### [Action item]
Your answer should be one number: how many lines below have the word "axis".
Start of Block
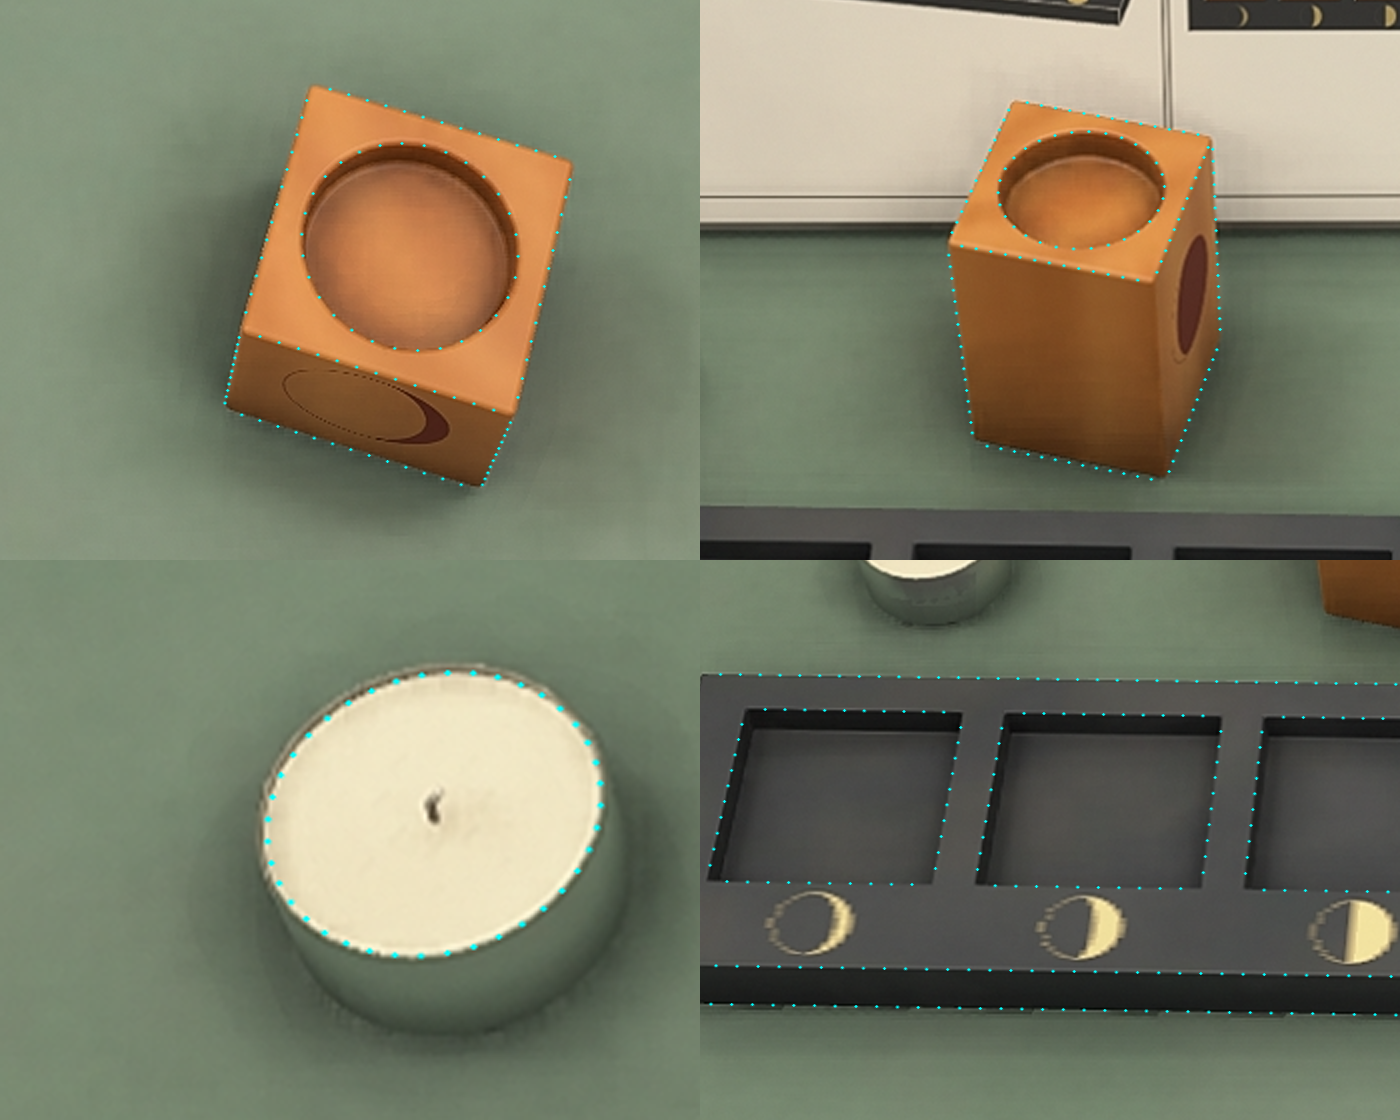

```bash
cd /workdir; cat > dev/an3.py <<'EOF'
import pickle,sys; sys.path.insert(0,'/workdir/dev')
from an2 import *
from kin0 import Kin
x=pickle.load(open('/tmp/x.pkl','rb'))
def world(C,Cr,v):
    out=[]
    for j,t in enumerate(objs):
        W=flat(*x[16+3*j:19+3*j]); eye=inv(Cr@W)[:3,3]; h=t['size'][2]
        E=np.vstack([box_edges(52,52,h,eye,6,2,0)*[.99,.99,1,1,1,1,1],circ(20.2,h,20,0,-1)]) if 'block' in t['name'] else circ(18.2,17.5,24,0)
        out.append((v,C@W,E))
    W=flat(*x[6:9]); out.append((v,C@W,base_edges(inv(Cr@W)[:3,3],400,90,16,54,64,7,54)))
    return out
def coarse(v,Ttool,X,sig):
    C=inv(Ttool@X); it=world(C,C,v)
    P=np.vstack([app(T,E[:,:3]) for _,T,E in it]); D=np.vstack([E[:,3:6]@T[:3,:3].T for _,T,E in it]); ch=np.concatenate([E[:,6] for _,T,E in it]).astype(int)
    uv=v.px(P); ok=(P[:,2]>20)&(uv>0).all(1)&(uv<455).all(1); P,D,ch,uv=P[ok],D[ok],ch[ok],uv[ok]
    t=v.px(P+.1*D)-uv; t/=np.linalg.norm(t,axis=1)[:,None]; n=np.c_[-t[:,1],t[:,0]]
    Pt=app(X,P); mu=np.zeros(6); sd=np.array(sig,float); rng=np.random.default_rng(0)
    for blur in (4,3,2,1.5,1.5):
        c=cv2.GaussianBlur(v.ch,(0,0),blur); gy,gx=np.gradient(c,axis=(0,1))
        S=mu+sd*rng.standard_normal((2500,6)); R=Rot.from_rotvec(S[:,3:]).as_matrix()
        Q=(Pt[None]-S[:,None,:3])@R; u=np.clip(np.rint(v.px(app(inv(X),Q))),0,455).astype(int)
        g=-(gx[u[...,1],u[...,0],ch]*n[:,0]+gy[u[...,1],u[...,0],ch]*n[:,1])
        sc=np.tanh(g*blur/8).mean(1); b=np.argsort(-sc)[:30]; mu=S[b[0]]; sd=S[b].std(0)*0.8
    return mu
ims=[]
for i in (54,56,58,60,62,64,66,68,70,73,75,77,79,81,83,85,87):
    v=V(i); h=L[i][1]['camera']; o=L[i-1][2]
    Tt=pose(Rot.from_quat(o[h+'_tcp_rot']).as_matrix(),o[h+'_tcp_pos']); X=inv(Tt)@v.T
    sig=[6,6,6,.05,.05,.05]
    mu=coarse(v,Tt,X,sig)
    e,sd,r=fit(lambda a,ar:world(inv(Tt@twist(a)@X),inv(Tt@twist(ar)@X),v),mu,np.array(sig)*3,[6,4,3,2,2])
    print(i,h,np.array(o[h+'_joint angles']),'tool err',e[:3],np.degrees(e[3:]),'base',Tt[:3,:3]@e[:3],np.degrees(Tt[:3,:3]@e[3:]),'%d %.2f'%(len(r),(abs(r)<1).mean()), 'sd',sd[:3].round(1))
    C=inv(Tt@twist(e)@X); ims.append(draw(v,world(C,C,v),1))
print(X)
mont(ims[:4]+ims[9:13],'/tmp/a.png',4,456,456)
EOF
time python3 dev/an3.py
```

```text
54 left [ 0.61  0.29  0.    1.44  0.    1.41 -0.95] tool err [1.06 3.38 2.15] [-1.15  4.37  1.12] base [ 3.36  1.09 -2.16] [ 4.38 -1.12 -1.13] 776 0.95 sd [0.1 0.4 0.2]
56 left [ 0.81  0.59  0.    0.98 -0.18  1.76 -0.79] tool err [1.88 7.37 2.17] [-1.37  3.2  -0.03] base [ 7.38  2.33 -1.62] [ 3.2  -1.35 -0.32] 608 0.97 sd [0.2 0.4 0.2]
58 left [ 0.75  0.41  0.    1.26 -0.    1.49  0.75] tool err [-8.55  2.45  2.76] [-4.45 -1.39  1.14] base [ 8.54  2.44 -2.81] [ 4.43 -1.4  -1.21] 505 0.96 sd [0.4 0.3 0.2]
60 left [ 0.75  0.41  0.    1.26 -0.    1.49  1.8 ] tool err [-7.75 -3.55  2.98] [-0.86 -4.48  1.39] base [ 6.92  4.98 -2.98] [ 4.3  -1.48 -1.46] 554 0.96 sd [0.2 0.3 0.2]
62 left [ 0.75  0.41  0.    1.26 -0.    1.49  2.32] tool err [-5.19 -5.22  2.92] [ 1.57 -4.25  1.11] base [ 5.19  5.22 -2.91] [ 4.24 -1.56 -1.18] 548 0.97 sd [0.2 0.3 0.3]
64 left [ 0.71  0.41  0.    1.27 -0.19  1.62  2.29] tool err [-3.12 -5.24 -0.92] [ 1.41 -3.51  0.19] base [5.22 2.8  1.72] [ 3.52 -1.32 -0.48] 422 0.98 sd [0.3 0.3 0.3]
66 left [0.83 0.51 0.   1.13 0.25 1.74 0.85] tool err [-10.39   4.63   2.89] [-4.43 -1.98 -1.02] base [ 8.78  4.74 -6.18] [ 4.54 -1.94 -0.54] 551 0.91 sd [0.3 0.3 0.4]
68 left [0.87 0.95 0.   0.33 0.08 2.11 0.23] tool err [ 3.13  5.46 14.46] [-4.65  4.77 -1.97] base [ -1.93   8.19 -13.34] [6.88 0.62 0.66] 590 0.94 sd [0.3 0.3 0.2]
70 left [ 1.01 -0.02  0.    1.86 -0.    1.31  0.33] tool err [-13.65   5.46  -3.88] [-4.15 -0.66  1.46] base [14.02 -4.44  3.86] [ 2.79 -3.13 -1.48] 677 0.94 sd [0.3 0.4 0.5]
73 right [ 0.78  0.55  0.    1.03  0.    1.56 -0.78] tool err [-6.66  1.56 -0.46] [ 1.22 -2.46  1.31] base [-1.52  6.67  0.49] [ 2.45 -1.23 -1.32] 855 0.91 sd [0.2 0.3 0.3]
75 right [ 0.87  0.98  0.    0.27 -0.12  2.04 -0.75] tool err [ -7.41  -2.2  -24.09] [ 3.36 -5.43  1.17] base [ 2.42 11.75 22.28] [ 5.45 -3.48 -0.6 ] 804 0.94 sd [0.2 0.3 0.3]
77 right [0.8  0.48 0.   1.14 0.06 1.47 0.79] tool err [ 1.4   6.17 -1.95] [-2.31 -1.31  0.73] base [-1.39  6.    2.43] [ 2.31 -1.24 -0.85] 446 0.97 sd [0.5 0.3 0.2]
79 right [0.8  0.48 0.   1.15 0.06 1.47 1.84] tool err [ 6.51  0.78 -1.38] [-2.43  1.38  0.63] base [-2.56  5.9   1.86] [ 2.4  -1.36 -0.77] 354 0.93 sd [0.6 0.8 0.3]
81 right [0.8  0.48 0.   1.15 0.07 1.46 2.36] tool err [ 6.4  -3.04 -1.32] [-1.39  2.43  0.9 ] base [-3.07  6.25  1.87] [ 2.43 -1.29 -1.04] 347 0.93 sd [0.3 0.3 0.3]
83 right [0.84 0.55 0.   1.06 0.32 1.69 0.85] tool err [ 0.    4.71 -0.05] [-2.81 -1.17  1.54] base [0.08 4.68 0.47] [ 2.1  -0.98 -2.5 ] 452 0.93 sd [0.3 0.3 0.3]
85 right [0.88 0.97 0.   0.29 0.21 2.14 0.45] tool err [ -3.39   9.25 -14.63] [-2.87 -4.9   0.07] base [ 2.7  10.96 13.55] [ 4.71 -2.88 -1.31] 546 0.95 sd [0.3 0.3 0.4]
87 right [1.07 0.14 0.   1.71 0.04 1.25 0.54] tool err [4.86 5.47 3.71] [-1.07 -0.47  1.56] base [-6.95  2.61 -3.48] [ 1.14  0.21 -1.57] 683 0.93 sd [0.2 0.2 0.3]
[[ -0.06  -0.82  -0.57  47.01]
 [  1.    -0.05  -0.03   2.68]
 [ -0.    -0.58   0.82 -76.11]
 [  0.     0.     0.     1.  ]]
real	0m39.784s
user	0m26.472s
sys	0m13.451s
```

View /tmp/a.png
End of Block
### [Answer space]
2